The following is an attempt to factor-analyse and specify some of the questions the network will address. It maintains that globalization has a deep past which, with due caution regarding teleology, can resonate usefully in the study of the present. What is globalization? At least three types might be posited:
1) World orders: Formally connected entities, existing above or between states, which seek to conceptualize, stabilize and even govern their known worlds. Early examples include the Papacy, the Caliphate, and the Chinese tribute system. Recent examples include the League of Nations and the UN, and possibly the orders characterized by a single ‘global policeman’: Britain in the 19th century and the US in the 20th. How do we characterize these orders, and compare them across time?
2) World systems: informal entities that exist across and around states. Early examples include the Chinese anchored Afro-Eurasian system, c.100 – 1800 AD. Immanuel Wallerstein and Manuel Castells would deny this world system the title, on the differing grounds that it lacked a division of labour and mass information sharing. Yet it did enable the Chinese to delegate the dirty work of acquiring and transporting extractives (e.g. silver, furs) in exchange for their silk fabrics and porcelain. It also required trans-national acceptance of the high value of gold and silver, intrinsically useless metals, and of the high desirability of Chinese manufactures – a global sharing of information and valuations if not values. Unlike Western Europeans, who globalized through expansion, the Chinese globalized mainly through attraction.

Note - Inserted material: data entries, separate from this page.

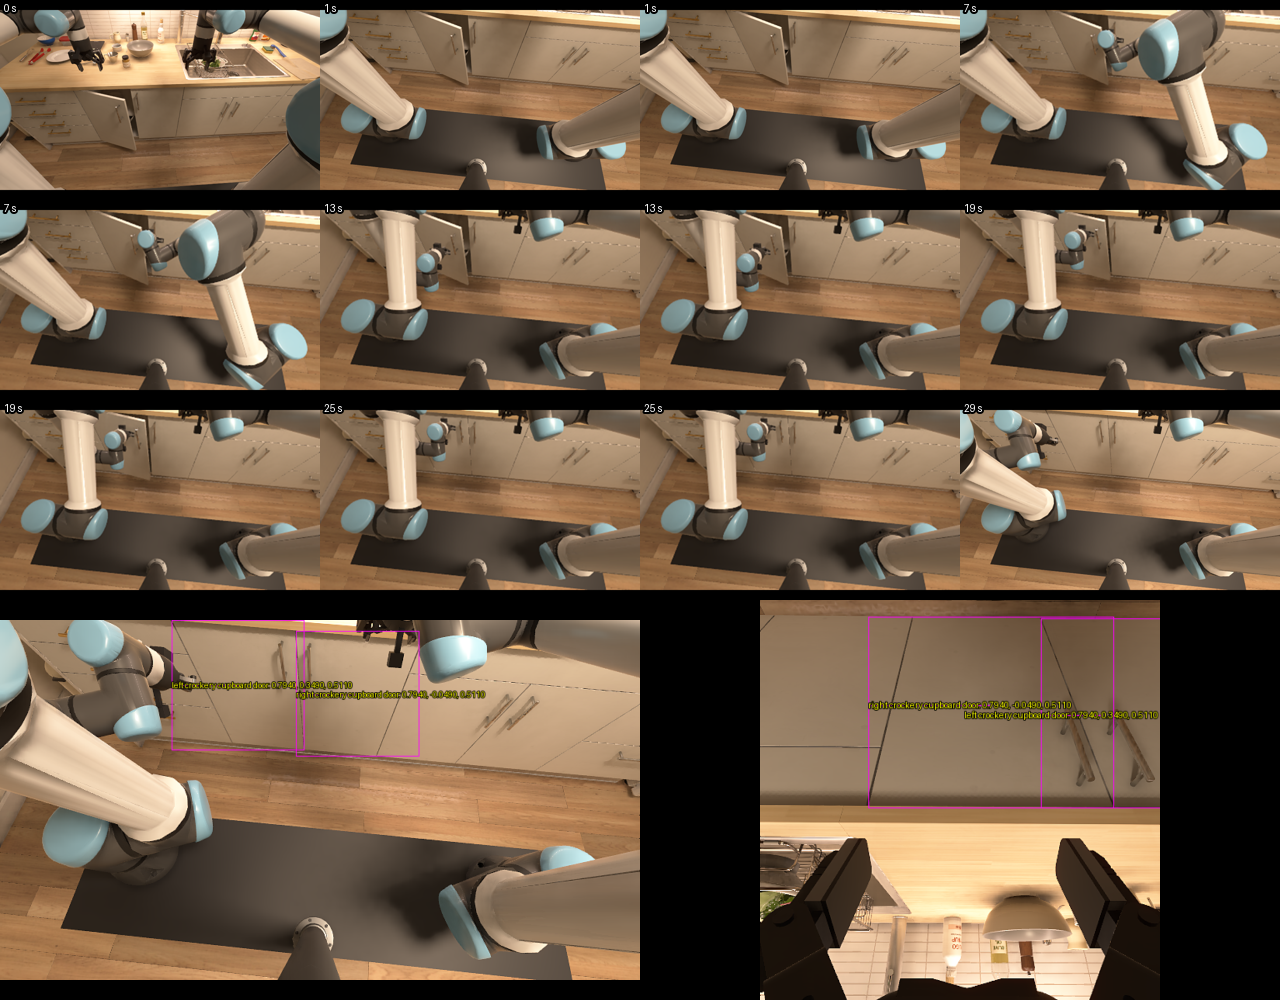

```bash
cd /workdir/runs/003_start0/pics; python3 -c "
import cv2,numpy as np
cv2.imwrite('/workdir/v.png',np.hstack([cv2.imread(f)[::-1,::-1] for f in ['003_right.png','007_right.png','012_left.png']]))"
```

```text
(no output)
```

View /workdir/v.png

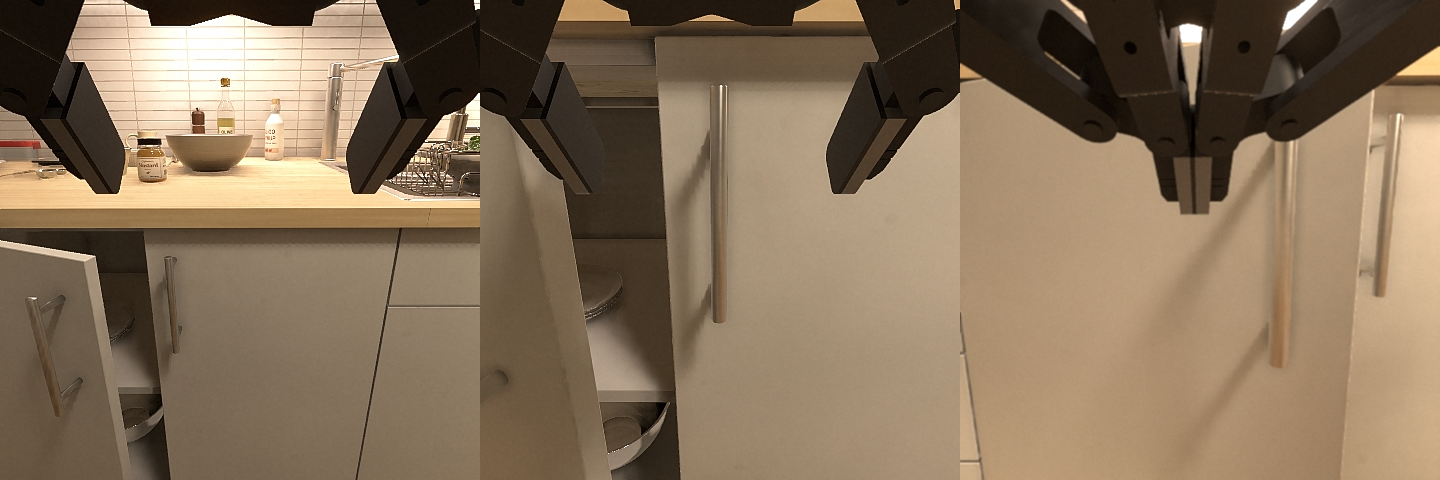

3) Sub-global ‘worlds’. These are common usage in historical discourse, but have yet to be theorized. They can be oceanic (the Atlantic world); religious (the Islamic world); or imperial or post-imperial (the Anglo-world). They imply an economic and/or cultural cohesion that transcends distance and crosses political boundaries. Can they usefully be seen as the sub-units of a world system, which in turn could be defined as linking two or more of them? Is globalization today a sub-global world gone global, or a world order plus a world system, linking several ‘worlds’?
Filaments of varying types, velocities, and properties bind all these entities. ‘Connectivity’ is the currently favoured label but it too needs unpacking.
1) Connectivity enables significant but irregular and largely one-way transfers. The diasporas of Polynesians in the Pacific and Indo-European-speaking horse nomads on the Eurasian steppes are examples. Transfer of biota including humans was substantial; on-going interaction was not. Are these globalizations?
2) Interactivity, of sufficient substance, reciprocity, and frequency to create at least loose sub-global worlds, and world systems. Luxury trade is a classic vector of interaction, and some contest its real importance. Yet the relevant products were often culturally significant and highly ‘distilled’. A kilogram of musk made three tons of perfume (King 2007); a few tons of raw silk employed thousands.
3) Circulation, of sufficient regularity and bulk to create ‘tight’ worlds and world systems. The annual Hajj pilgrimage to Mecca, which helped glue the Islamic world, is a cultural example; the West Eurasian grain trade, 1st to 8th centuries, and 14th century – present, is an economic one. But where and when is the cut between circulation and interactivity?
Nodes, whose standard form was trading cities, were the transmitters of interactivity and circulation and exporters of culture, including identity. Urban history is a well-developed field, but usually stops at the town gate, and has yet to fully engage with global history. How do we best mesh the two, and can we broaden the concept of ‘nodes’? The idea of transport hubs, cities where transport shifts from one type to another, is old hat in urban studies, but can we expand it to ‘nodal’ regions, societies, and trades? Ancient Transoxiana was the region where the silk trade shifted from cold-adapted Bactrian to heat-adapted Arabian camels, and it even developed a hybrid of the two, so underpinning Sogdian and Bukharan merchant networks. Armenian society had a long tradition of intermediation between trading zones and empires, Roman and Persian, Byzantine and Islamic, British and Mughal. Coloured cloth can be seen as an intrinsically nodal trade, because it mixed, at the point of final manufacture, fabrics, fixatives, and dyestuffs from far-flung regions.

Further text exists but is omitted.